The solution to these issues is to provide somewhat consistent structure during the summer. “This might include participation in a sport, a play, a camp or other club, volunteer activity, or a job,” Duffy said. “Kids do better when they are part of something. They are happier, less restless, and more driven. Summer also presents a unique opportunity for young people to investigate strengths and interests, and opportunity that is less open to them during the very-structured school year.”
Adults can experience the same mental health issues as children during the summer, especially depression and anxiety. “Depressed adults are more aware, for example, of the degree to which others are socially connected during the summer, and this can serve to amplify the depression,” Duffy said. “Many adults also tell me that, though they want to be more active, limitations imposed by work and other obligations prevent them from doing so. This can contribute to feelings of depression and anxiety as well.”
The National Alliance on Mental Illness website suggests that some people can actually experience seasonal affective disorder (SAD) during the summer. SAD is characterized by depressive episodes that occur during certain times of the year (typically during the winter). In the case of seasonal affective disorder that is experienced during the summer, symptoms tend to be weight loss, minimal appetite, anxiety, irritability, and insomnia. Heat and humidity could worsen this “reverse SAD,” according to the website. Some adults with bipolar disorder are more likely to experience the mania part during spring and summer as well, he said.
William Oswald, the CEO and director of Summit Malibu, a behavioral and addiction treatment center in California, said in an email that all types of mental health issues can occur more often during the summer, such as agoraphobia, addictions and compulsions, as well as the more common depression and seasonal affective disorder.
“When people have a purpose, or curriculum in this case, their minds stay occupied, and boredom is not as prevalent of an issue,” Oswald said. “When they go from being extremely busy to having nothing to do, oftentimes this boredom results in mild, or in some cases severe, forms of depression. Once untreated, depression sets in, people (teens and college students especially) end up self-medicating with drugs or alcohol as a means to simply feel better. This is true of seasonal affective disorder as well—some may not want to be outside, and in turn isolate, resulting in isolative behaviors and a depressive state.”
Oswald has specific preventative tips for each age group during the summer:
Children: “Setting play dates with other kids or sending them to a day-care program where they do outside activities can keep their minds occupied and also help with socialization. This is key to preventing isolating behaviors later on in life.”

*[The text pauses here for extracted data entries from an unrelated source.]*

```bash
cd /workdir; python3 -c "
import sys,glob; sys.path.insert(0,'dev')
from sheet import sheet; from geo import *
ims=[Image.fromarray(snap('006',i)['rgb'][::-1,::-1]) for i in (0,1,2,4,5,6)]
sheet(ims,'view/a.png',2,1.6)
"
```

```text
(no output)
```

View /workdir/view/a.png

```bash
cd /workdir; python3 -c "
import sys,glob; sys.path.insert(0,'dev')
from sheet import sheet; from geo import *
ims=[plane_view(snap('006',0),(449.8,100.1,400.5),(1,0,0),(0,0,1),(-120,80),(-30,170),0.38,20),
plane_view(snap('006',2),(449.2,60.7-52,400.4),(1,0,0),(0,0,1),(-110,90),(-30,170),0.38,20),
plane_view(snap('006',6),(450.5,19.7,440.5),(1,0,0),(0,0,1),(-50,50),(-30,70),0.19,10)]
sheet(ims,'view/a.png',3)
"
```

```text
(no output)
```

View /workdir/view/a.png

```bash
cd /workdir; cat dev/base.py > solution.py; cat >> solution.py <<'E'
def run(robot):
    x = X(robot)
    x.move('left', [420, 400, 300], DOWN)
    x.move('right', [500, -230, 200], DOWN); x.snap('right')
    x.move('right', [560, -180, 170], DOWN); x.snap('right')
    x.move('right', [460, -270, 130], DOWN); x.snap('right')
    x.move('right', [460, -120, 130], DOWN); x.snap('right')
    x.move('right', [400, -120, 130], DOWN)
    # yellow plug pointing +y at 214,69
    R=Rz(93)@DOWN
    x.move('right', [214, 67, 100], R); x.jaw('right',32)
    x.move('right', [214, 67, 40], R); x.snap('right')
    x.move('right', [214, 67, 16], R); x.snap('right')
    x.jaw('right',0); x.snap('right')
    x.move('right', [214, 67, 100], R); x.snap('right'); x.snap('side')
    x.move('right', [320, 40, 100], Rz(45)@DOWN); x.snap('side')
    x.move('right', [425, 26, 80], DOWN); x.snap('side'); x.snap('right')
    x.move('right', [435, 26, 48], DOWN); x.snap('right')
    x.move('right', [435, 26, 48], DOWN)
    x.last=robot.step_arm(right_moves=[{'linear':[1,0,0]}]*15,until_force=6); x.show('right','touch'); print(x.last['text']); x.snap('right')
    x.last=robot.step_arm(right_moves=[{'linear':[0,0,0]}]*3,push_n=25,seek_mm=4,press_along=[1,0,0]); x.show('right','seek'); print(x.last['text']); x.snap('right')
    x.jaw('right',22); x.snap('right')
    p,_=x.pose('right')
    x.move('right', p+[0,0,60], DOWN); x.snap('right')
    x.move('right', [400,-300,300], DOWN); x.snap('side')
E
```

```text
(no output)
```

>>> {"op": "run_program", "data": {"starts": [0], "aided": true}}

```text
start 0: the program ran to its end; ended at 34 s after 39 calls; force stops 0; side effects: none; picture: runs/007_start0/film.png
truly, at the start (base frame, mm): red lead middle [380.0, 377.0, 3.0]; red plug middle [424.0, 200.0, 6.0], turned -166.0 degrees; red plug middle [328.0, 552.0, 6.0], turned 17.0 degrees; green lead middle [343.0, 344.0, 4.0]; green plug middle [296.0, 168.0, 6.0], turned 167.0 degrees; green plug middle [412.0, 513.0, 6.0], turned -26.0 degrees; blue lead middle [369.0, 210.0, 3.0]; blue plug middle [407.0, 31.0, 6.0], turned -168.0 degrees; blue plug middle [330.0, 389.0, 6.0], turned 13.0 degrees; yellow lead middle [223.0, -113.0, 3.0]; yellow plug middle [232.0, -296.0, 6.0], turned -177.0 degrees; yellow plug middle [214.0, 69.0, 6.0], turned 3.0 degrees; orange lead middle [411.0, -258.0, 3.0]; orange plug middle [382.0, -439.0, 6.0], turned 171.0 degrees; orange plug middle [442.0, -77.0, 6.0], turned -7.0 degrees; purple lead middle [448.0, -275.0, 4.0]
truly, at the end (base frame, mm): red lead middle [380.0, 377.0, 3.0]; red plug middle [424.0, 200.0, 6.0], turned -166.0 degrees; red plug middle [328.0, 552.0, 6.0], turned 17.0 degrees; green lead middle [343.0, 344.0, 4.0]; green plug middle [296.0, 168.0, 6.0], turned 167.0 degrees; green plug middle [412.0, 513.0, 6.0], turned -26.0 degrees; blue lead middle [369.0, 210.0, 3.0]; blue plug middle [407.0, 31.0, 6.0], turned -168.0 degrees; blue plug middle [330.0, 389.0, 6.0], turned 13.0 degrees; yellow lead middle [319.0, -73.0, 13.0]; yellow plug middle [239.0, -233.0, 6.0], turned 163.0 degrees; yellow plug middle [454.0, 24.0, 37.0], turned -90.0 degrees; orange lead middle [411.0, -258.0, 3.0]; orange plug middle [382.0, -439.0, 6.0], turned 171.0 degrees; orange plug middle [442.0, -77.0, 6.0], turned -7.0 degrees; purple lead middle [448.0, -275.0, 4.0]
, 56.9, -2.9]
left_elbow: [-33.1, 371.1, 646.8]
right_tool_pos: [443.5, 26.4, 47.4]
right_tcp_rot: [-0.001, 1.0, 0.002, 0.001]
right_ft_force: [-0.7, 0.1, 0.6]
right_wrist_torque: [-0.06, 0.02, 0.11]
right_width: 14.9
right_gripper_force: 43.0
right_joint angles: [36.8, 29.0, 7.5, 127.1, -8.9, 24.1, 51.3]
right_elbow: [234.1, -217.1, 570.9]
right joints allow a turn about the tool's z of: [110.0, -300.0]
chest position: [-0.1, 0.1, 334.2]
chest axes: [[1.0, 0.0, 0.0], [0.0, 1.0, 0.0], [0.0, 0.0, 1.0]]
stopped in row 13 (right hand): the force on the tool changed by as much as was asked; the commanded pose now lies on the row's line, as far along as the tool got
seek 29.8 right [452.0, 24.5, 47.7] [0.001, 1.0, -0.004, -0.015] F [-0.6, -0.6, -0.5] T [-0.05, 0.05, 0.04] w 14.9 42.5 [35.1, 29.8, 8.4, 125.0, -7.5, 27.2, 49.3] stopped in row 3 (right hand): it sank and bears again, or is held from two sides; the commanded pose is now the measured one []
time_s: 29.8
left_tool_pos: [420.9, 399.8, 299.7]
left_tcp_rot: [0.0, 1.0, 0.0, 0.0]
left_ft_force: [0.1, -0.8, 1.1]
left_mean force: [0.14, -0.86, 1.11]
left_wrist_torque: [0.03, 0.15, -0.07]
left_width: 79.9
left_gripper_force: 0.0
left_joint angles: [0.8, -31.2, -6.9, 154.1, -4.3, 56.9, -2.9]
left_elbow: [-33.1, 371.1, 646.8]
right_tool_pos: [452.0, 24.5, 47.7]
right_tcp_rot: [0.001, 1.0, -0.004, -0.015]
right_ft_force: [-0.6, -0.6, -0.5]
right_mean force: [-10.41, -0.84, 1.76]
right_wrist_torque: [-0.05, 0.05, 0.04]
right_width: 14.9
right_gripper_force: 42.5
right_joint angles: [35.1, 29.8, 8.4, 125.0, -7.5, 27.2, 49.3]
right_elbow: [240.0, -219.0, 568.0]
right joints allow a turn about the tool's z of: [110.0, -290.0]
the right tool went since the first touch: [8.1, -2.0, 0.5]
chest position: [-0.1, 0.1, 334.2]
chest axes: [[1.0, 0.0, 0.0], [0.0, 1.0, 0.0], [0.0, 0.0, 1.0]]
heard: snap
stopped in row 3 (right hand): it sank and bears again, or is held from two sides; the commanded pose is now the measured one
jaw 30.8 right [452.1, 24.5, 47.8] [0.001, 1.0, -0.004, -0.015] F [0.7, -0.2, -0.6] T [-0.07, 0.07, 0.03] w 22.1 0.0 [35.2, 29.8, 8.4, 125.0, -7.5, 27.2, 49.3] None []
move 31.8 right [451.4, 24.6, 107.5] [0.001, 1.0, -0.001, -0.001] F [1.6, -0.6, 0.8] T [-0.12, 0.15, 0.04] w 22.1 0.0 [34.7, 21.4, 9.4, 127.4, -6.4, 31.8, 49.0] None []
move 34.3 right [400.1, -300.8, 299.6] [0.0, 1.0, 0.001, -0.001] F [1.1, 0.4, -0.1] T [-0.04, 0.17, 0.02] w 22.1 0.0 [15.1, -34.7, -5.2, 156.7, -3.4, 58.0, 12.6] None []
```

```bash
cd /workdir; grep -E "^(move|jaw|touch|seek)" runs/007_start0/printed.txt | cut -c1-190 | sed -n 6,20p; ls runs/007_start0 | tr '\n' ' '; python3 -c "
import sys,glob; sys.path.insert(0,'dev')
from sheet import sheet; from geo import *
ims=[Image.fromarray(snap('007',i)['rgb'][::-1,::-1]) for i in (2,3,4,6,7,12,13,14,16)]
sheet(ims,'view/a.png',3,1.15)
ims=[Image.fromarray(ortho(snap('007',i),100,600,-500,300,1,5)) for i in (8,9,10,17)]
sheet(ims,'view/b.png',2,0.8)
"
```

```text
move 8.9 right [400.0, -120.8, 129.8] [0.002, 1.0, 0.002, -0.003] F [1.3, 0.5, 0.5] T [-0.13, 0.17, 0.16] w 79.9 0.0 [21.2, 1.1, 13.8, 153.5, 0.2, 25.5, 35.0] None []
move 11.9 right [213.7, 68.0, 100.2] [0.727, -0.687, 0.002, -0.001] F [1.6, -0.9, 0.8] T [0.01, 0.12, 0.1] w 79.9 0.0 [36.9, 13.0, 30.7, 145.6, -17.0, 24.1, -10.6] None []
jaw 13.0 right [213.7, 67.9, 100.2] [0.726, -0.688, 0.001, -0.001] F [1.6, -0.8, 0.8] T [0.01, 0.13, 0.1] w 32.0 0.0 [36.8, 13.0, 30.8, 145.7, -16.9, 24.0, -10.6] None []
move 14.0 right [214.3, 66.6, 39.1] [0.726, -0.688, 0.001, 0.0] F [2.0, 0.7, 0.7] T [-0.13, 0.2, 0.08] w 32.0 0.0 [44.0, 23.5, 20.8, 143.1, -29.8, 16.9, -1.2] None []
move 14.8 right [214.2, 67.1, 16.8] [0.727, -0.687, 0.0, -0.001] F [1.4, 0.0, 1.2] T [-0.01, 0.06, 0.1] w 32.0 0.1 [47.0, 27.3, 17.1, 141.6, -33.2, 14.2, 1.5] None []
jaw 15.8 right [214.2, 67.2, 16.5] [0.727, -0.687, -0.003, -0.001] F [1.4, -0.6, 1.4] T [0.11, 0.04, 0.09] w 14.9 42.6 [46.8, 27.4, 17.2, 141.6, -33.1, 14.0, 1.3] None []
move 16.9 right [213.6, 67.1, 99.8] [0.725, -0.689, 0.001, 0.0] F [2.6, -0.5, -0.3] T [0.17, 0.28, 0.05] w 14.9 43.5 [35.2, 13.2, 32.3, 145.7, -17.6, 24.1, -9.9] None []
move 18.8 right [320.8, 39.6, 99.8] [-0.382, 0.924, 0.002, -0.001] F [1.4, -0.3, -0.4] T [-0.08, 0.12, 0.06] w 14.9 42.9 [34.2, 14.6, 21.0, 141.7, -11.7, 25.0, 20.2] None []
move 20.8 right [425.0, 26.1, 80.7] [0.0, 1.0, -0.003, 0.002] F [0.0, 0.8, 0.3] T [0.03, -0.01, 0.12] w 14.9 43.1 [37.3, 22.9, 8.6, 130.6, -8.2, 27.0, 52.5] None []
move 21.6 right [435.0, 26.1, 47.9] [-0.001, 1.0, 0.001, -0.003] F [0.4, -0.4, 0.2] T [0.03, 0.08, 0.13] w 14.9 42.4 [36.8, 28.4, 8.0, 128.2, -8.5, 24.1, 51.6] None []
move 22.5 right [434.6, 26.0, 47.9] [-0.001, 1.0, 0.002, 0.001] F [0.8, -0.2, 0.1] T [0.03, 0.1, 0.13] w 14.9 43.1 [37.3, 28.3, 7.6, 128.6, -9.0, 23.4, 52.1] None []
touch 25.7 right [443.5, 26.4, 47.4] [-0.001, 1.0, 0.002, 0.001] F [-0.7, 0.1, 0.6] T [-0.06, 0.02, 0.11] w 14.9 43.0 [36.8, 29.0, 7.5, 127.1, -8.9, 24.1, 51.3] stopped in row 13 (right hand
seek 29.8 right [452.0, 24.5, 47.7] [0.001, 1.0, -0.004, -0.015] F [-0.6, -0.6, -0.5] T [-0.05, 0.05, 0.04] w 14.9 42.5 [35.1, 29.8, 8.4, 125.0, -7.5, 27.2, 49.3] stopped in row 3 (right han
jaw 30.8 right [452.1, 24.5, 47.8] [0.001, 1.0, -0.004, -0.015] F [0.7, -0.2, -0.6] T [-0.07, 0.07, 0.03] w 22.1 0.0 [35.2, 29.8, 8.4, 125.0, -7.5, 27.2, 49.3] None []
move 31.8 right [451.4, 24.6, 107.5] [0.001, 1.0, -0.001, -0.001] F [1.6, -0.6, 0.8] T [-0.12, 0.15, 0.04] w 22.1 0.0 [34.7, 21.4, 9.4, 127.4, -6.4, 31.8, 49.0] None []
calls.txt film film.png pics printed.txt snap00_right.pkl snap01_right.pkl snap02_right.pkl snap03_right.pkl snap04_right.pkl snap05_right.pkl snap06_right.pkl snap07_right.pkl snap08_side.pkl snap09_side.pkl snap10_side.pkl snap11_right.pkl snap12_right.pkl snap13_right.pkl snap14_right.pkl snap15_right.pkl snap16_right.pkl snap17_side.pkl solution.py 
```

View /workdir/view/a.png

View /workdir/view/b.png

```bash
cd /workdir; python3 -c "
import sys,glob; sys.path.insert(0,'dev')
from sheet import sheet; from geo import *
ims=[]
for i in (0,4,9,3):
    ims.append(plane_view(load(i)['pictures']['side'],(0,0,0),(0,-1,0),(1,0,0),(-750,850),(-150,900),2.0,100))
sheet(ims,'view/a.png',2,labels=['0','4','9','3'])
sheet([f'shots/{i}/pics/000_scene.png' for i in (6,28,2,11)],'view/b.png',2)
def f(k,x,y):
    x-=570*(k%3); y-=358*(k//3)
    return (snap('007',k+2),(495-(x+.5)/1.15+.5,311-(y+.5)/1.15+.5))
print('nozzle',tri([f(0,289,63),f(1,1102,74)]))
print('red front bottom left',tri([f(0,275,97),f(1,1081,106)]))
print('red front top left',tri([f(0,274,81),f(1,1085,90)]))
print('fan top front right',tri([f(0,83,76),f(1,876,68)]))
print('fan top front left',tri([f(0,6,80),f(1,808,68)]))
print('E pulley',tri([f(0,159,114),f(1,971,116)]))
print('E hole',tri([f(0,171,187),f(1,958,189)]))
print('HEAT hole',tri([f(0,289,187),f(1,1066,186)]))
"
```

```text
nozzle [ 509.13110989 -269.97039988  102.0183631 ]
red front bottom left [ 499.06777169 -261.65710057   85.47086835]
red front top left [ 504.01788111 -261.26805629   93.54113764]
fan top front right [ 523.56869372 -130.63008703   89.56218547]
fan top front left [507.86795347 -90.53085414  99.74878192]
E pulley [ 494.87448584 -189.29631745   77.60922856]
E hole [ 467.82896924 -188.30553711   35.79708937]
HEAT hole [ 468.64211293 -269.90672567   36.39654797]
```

Teens: “Having a part-time summer job is the most important thing they can do to protect their mental health. They will learn the importance of a work ethic, earn money (which they can then spend on fun activities), and [prevent] boredom—the number one offender during summer breaks.”
College students: “Having an internship or continuing to work on their educational goals will keep them focused and driven, preventing depression and other detrimental behaviors associated with the disorder.”
Unfortunately, these suggestions will not always work, and in that case it’s best to seek a mental health professional to keep any mental health issues from worsening.
For adults, it can be unfortunate to be stuck inside working when the weather is gorgeous (at least in some places). This can be just another trigger for depression and other mental illnesses like substance-related disorders. “Adults need to utilize their vacation days properly so they have something to look forward to and get to experience summertime weather on days other than the weekend,” Oswald said. “Making time for outdoor activities on the weekend and starting an exercise program will keep one’s mood elevated.”